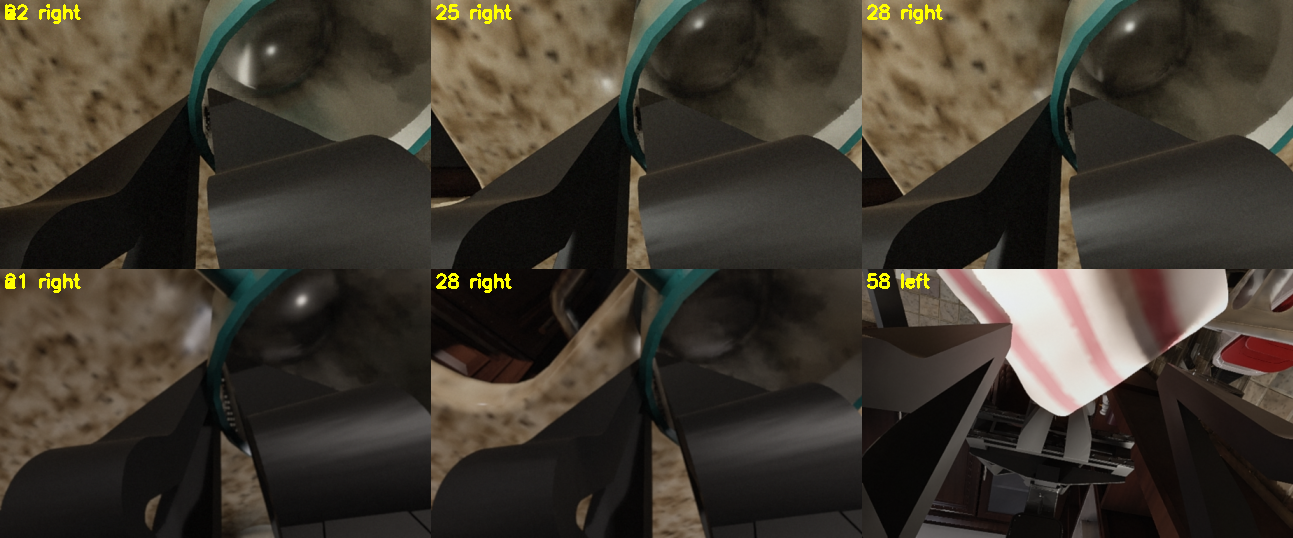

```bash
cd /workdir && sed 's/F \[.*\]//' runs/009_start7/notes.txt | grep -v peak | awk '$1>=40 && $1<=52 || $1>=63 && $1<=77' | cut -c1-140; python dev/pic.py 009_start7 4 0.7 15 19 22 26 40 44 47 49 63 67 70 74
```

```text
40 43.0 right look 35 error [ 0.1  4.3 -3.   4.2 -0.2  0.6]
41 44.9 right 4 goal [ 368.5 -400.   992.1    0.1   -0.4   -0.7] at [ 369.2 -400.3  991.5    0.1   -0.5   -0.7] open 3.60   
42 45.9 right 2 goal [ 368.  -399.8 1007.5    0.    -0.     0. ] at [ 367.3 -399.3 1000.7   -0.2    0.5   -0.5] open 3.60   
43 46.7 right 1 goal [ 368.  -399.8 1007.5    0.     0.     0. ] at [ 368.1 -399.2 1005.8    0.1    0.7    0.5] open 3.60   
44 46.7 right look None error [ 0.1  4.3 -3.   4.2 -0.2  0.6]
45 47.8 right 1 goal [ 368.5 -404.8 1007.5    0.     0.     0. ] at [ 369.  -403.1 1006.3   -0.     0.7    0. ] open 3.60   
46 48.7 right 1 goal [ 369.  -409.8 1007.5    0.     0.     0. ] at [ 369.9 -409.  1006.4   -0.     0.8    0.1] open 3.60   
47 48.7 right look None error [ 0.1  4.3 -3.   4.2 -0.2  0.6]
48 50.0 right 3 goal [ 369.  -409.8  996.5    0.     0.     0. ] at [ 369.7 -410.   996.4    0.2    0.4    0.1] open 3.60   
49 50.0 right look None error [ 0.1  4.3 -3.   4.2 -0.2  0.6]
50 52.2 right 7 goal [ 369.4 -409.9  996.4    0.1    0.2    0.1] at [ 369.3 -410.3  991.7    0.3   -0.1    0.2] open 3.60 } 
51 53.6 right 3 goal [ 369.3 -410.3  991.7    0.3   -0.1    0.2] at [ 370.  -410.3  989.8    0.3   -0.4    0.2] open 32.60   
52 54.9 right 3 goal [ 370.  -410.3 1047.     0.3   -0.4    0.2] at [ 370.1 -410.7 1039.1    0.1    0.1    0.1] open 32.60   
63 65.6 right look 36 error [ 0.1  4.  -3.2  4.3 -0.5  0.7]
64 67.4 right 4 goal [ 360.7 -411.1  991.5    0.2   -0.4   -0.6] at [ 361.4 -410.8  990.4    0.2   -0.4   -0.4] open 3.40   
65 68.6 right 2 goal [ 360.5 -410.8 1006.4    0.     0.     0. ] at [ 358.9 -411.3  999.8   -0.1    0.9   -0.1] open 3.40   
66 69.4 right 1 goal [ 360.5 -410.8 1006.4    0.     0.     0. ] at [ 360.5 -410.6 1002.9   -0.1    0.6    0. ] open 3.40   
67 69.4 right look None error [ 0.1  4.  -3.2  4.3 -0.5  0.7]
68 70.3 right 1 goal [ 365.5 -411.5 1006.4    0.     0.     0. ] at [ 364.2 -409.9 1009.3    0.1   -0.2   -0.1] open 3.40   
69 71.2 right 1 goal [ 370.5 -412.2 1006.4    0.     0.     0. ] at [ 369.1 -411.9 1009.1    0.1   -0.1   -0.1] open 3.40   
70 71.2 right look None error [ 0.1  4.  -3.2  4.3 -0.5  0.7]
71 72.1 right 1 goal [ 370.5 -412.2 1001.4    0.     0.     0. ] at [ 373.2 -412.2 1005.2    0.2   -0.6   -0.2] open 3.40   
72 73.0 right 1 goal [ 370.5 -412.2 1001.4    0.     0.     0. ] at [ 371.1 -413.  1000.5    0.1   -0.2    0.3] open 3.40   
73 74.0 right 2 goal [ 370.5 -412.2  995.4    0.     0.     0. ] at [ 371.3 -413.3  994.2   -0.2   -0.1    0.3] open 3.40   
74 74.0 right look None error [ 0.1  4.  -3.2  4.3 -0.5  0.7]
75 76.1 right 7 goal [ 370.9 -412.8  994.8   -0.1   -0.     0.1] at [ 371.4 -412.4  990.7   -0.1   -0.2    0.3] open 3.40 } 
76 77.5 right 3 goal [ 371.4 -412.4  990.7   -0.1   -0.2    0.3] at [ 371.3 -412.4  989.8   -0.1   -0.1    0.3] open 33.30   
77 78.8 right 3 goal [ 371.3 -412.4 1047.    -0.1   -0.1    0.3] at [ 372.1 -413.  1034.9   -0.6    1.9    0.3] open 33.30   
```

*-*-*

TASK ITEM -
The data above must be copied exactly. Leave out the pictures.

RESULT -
```bash
cd /workdir && sed 's/F \[.*\]//' runs/009_start7/notes.txt | grep -v peak | awk '$1>=40 && $1<=52 || $1>=63 && $1<=77' | cut -c1-140; python dev/pic.py 009_start7 4 0.7 15 19 22 26 40 44 47 49 63 67 70 74
```

```text
40 43.0 right look 35 error [ 0.1  4.3 -3.   4.2 -0.2  0.6]
41 44.9 right 4 goal [ 368.5 -400.   992.1    0.1   -0.4   -0.7] at [ 369.2 -400.3  991.5    0.1   -0.5   -0.7] open 3.60   
42 45.9 right 2 goal [ 368.  -399.8 1007.5    0.    -0.     0. ] at [ 367.3 -399.3 1000.7   -0.2    0.5   -0.5] open 3.60   
43 46.7 right 1 goal [ 368.  -399.8 1007.5    0.     0.     0. ] at [ 368.1 -399.2 1005.8    0.1    0.7    0.5] open 3.60   
44 46.7 right look None error [ 0.1  4.3 -3.   4.2 -0.2  0.6]
45 47.8 right 1 goal [ 368.5 -404.8 1007.5    0.     0.     0. ] at [ 369.  -403.1 1006.3   -0.     0.7    0. ] open 3.60   
46 48.7 right 1 goal [ 369.  -409.8 1007.5    0.     0.     0. ] at [ 369.9 -409.  1006.4   -0.     0.8    0.1] open 3.60   
47 48.7 right look None error [ 0.1  4.3 -3.   4.2 -0.2  0.6]
48 50.0 right 3 goal [ 369.  -409.8  996.5    0.     0.     0. ] at [ 369.7 -410.   996.4    0.2    0.4    0.1] open 3.60   
49 50.0 right look None error [ 0.1  4.3 -3.   4.2 -0.2  0.6]
50 52.2 right 7 goal [ 369.4 -409.9  996.4    0.1    0.2    0.1] at [ 369.3 -410.3  991.7    0.3   -0.1    0.2] open 3.60 } 
51 53.6 right 3 goal [ 369.3 -410.3  991.7    0.3   -0.1    0.2] at [ 370.  -410.3  989.8    0.3   -0.4    0.2] open 32.60   
52 54.9 right 3 goal [ 370.  -410.3 1047.     0.3   -0.4    0.2] at [ 370.1 -410.7 1039.1    0.1    0.1    0.1] open 32.60   
63 65.6 right look 36 error [ 0.1  4.  -3.2  4.3 -0.5  0.7]
64 67.4 right 4 goal [ 360.7 -411.1  991.5    0.2   -0.4   -0.6] at [ 361.4 -410.8  990.4    0.2   -0.4   -0.4] open 3.40   
65 68.6 right 2 goal [ 360.5 -410.8 1006.4    0.     0.     0. ] at [ 358.9 -411.3  999.8   -0.1    0.9   -0.1] open 3.40   
66 69.4 right 1 goal [ 360.5 -410.8 1006.4    0.     0.     0. ] at [ 360.5 -410.6 1002.9   -0.1    0.6    0. ] open 3.40   
67 69.4 right look None error [ 0.1  4.  -3.2  4.3 -0.5  0.7]
68 70.3 right 1 goal [ 365.5 -411.5 1006.4    0.     0.     0. ] at [ 364.2 -409.9 1009.3    0.1   -0.2   -0.1] open 3.40   
69 71.2 right 1 goal [ 370.5 -412.2 1006.4    0.     0.     0. ] at [ 369.1 -411.9 1009.1    0.1   -0.1   -0.1] open 3.40   
70 71.2 right look None error [ 0.1  4.  -3.2  4.3 -0.5  0.7]
71 72.1 right 1 goal [ 370.5 -412.2 1001.4    0.     0.     0. ] at [ 373.2 -412.2 1005.2    0.2   -0.6   -0.2] open 3.40   
72 73.0 right 1 goal [ 370.5 -412.2 1001.4    0.     0.     0. ] at [ 371.1 -413.  1000.5    0.1   -0.2    0.3] open 3.40   
73 74.0 right 2 goal [ 370.5 -412.2  995.4    0.     0.     0. ] at [ 371.3 -413.3  994.2   -0.2   -0.1    0.3] open 3.40   
74 74.0 right look None error [ 0.1  4.  -3.2  4.3 -0.5  0.7]
75 76.1 right 7 goal [ 370.9 -412.8  994.8   -0.1   -0.     0.1] at [ 371.4 -412.4  990.7   -0.1   -0.2    0.3] open 3.40 } 
76 77.5 right 3 goal [ 371.4 -412.4  990.7   -0.1   -0.2    0.3] at [ 371.3 -412.4  989.8   -0.1   -0.1    0.3] open 33.30   
77 78.8 right 3 goal [ 371.3 -412.4 1047.    -0.1   -0.1    0.3] at [ 372.1 -413.  1034.9   -0.6    1.9    0.3] open 33.30   
```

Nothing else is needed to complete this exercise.